The insurance regulations have a compliance cost assessment. Have the other statutory instruments had an assessment, too? Apparently the consultees found it difficult to assess the extent of any additional costs arising from the regulations. First there was a regulation, then there was a compliance cost assessment, and employed people were consulted on whether the statutory instrument would cost more. I wonder how much that cost. It could all become a dangerous industry, which could get out of hand.

We seem to live in gobbledegook land. We seem to be able to argue vigorously and passionately about anything and then, on reflection, to argue equally passionately that we did not really need the rule or regulation in the first place. As a nation we are now obsessed to the point of paralysis with rules and regulations. It is surprising that one can move without some rule impinging on one's freedom, so concerned is the state about issues of welfare, hygiene, security and safety.

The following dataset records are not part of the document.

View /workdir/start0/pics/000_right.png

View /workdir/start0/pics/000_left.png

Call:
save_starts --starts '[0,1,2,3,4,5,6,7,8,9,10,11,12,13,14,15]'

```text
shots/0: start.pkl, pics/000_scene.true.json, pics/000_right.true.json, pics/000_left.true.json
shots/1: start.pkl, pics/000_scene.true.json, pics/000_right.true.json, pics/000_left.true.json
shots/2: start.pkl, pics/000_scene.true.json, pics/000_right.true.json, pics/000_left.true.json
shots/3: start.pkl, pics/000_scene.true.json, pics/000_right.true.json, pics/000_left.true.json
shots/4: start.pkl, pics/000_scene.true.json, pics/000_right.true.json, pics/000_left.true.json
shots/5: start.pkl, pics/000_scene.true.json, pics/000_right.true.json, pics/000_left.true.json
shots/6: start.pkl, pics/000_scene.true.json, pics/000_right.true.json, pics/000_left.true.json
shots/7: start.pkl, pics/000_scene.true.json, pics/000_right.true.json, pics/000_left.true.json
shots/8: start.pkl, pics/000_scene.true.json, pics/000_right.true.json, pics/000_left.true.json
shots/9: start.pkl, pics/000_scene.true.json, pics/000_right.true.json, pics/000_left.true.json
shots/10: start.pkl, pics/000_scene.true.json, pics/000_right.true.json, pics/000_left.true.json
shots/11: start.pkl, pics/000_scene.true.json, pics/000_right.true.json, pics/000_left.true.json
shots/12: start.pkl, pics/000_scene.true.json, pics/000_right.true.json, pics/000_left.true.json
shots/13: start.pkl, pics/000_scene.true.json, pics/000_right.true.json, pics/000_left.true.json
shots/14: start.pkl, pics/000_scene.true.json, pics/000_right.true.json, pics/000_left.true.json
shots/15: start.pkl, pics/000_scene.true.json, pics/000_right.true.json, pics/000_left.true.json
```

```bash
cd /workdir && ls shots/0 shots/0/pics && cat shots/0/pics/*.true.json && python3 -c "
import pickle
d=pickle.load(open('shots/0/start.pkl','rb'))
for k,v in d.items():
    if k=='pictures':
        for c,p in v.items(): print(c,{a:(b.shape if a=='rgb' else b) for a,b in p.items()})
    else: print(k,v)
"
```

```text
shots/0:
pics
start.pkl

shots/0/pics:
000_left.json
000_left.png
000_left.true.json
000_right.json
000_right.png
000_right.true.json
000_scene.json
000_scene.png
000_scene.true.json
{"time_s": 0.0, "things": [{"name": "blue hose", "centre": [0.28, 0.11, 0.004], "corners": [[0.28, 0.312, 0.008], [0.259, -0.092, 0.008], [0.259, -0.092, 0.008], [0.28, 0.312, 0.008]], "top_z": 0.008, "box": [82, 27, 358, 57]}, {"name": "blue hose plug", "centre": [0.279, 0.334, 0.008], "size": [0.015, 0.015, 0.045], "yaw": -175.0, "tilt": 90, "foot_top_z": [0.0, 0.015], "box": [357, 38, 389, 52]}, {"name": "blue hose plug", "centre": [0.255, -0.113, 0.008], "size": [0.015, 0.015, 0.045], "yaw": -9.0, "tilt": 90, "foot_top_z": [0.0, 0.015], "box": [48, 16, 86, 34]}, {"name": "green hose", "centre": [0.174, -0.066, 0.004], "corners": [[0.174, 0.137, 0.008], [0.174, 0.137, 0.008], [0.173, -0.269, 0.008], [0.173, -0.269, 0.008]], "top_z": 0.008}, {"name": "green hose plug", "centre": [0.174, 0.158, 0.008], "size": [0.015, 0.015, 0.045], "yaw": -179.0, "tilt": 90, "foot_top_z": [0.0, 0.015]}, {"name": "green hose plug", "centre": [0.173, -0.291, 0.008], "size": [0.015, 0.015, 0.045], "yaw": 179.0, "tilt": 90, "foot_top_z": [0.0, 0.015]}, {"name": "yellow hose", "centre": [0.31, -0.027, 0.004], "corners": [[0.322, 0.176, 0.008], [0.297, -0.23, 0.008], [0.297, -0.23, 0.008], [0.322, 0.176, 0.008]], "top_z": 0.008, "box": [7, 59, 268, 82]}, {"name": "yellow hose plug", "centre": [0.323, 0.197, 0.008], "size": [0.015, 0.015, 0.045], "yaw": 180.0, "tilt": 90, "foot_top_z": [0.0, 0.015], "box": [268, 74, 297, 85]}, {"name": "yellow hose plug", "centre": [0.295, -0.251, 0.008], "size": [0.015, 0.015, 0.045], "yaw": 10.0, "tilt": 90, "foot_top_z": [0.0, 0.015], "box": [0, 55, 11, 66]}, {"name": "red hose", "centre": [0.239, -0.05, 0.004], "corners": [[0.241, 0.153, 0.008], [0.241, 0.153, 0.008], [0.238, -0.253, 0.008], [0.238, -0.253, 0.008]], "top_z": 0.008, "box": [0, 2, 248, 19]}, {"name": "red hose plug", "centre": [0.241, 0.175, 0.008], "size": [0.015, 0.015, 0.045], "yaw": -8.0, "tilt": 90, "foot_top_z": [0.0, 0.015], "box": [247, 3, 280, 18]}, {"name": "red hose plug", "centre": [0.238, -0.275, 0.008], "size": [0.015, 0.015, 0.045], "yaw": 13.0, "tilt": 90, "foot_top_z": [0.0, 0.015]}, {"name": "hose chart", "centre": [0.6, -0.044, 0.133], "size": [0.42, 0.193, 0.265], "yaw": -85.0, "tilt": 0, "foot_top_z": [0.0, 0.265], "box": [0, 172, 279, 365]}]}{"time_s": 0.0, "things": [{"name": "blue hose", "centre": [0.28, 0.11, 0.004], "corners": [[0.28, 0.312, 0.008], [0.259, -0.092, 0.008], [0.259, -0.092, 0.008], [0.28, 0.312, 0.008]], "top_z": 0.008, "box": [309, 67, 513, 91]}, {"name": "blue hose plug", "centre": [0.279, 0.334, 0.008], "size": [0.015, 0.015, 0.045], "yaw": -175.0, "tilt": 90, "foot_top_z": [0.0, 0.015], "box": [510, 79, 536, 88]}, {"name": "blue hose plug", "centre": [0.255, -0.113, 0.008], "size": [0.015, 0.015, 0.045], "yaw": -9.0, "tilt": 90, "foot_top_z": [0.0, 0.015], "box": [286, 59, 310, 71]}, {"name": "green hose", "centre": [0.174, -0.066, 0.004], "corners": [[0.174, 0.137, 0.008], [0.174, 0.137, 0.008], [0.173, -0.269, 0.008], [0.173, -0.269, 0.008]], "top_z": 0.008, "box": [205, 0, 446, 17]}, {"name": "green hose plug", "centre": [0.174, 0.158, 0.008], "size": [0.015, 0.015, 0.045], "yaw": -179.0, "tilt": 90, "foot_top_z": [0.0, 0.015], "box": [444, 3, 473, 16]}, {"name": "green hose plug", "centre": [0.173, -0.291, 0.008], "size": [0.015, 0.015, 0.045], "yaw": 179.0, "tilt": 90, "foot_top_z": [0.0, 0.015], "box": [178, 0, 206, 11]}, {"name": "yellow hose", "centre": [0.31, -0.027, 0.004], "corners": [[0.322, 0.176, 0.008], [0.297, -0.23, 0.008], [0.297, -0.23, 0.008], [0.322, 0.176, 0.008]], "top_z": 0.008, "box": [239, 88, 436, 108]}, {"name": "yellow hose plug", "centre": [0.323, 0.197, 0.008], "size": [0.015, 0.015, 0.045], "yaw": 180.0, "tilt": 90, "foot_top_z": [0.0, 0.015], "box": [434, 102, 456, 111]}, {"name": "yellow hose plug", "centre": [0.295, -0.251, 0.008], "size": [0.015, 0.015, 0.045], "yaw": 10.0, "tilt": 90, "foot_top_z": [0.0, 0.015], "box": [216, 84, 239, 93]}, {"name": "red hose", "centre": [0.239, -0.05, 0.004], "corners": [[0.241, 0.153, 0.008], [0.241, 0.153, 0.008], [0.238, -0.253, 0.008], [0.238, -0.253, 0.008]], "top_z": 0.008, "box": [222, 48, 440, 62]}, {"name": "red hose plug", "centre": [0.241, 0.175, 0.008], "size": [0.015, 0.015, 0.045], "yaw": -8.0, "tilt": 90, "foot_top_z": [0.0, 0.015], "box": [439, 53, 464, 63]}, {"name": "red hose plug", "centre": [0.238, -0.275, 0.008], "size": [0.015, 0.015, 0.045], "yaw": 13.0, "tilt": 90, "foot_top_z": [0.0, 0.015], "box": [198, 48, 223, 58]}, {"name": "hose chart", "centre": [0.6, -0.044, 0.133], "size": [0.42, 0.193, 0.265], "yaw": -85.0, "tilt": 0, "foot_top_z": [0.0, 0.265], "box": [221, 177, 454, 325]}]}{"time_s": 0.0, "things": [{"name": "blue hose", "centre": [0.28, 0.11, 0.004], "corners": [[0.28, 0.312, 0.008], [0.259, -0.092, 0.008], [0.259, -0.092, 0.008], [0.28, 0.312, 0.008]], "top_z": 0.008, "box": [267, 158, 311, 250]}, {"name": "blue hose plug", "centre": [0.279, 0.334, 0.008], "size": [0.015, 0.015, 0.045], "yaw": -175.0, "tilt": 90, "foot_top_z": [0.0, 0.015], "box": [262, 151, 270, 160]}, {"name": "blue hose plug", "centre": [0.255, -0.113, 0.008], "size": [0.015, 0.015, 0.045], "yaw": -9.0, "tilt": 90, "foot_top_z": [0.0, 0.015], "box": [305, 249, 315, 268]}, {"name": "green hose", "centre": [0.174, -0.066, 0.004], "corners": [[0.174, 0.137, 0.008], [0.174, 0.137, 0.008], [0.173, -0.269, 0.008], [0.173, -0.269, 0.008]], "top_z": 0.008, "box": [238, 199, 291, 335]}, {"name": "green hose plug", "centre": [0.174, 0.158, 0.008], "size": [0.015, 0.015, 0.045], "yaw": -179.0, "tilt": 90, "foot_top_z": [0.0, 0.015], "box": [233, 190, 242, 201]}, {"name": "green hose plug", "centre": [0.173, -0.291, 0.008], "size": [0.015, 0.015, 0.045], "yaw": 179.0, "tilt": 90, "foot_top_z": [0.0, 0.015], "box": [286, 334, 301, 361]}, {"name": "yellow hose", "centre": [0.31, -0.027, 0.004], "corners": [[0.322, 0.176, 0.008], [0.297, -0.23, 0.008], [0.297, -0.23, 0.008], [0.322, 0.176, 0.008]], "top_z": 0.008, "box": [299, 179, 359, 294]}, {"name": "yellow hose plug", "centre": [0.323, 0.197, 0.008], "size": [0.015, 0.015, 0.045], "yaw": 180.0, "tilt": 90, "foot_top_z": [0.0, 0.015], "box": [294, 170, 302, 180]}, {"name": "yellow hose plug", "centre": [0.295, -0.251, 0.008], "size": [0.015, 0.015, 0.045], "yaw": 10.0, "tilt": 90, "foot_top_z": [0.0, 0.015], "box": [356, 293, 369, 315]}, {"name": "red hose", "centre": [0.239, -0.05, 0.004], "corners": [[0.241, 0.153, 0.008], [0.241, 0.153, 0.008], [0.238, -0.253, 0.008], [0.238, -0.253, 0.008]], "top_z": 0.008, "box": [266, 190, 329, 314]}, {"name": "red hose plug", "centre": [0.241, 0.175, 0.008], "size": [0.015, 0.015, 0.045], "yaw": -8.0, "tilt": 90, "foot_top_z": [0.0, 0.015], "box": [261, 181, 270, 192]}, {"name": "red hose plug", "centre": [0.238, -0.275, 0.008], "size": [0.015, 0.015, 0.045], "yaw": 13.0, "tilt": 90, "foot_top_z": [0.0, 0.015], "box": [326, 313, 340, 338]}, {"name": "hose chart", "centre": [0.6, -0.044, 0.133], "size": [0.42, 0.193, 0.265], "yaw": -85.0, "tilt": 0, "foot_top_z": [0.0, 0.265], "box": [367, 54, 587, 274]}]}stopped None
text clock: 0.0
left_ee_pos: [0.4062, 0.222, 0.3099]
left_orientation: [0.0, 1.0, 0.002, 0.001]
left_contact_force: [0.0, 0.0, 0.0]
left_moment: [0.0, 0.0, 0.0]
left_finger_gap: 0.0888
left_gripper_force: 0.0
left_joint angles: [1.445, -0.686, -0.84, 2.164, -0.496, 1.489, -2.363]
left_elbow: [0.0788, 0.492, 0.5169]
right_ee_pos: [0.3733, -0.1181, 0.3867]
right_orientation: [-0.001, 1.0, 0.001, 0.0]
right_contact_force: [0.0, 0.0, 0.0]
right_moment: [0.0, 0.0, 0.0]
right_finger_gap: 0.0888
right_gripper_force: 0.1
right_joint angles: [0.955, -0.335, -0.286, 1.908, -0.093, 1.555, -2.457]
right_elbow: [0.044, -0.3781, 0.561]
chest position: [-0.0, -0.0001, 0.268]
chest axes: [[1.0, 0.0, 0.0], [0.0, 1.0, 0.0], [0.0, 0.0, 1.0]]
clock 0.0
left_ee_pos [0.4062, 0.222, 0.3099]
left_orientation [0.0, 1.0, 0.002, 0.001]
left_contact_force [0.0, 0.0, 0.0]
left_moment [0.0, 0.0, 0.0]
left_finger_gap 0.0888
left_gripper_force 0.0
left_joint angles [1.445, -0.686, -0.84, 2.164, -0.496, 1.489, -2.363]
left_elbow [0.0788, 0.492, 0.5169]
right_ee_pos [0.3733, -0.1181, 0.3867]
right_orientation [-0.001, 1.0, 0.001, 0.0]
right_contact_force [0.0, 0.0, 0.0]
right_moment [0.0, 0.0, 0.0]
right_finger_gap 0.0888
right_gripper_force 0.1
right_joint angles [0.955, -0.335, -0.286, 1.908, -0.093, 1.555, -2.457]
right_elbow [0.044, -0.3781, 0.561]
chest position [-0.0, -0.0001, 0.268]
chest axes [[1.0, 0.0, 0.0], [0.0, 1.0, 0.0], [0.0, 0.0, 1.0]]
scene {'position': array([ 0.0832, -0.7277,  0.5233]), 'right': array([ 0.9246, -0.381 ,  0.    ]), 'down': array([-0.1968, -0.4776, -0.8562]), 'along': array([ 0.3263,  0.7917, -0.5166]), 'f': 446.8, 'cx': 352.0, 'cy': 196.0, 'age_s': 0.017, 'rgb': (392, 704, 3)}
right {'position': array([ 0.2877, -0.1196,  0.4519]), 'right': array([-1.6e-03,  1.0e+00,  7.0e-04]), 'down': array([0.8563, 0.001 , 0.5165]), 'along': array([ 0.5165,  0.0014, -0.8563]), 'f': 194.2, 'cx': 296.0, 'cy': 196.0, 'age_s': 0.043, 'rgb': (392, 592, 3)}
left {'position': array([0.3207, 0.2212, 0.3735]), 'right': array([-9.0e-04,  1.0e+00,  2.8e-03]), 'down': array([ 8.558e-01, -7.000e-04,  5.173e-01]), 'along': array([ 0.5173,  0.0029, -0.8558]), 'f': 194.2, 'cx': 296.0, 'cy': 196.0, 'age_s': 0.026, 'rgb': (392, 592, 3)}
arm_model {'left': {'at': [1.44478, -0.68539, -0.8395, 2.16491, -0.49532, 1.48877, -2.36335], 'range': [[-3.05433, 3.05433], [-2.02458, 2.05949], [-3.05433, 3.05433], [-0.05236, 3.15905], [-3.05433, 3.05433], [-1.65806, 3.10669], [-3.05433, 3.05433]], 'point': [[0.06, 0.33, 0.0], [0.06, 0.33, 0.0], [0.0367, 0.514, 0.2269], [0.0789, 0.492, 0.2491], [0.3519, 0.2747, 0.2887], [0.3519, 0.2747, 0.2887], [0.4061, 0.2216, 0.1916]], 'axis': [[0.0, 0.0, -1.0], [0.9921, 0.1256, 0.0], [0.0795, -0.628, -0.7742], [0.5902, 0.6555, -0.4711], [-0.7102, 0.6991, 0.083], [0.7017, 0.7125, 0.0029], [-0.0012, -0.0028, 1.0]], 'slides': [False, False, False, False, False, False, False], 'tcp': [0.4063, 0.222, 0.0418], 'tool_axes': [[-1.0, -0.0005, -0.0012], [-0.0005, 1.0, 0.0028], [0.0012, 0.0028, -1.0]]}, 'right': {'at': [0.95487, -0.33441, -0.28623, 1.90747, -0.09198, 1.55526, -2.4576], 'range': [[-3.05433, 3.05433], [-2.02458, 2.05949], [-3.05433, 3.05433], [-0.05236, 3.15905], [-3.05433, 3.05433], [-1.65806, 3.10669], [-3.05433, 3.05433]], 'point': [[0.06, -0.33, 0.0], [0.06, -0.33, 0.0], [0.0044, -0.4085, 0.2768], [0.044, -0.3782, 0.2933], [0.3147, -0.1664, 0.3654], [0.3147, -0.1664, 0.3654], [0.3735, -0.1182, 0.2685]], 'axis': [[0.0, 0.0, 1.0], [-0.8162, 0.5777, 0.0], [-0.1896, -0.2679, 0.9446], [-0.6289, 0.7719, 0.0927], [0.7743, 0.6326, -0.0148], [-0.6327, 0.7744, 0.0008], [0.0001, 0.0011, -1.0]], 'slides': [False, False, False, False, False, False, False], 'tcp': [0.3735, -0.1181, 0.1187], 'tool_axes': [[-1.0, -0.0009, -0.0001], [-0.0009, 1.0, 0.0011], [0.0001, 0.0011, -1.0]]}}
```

Madam Deputy Speaker : Order. The hon. Gentleman seems to have forgotten my previous warning. We are not discussing all manner of rules and regulations. We have four statutory instruments before us, and he must address himself to those.

Mr. Steen : I hear what you say, Madam Deputy Speaker, but those four regulations stand in the framework of the whole Government policy towards rules and regulations. One may try, but one cannot separate them from all the other rules and regulations that we are passing all over the place.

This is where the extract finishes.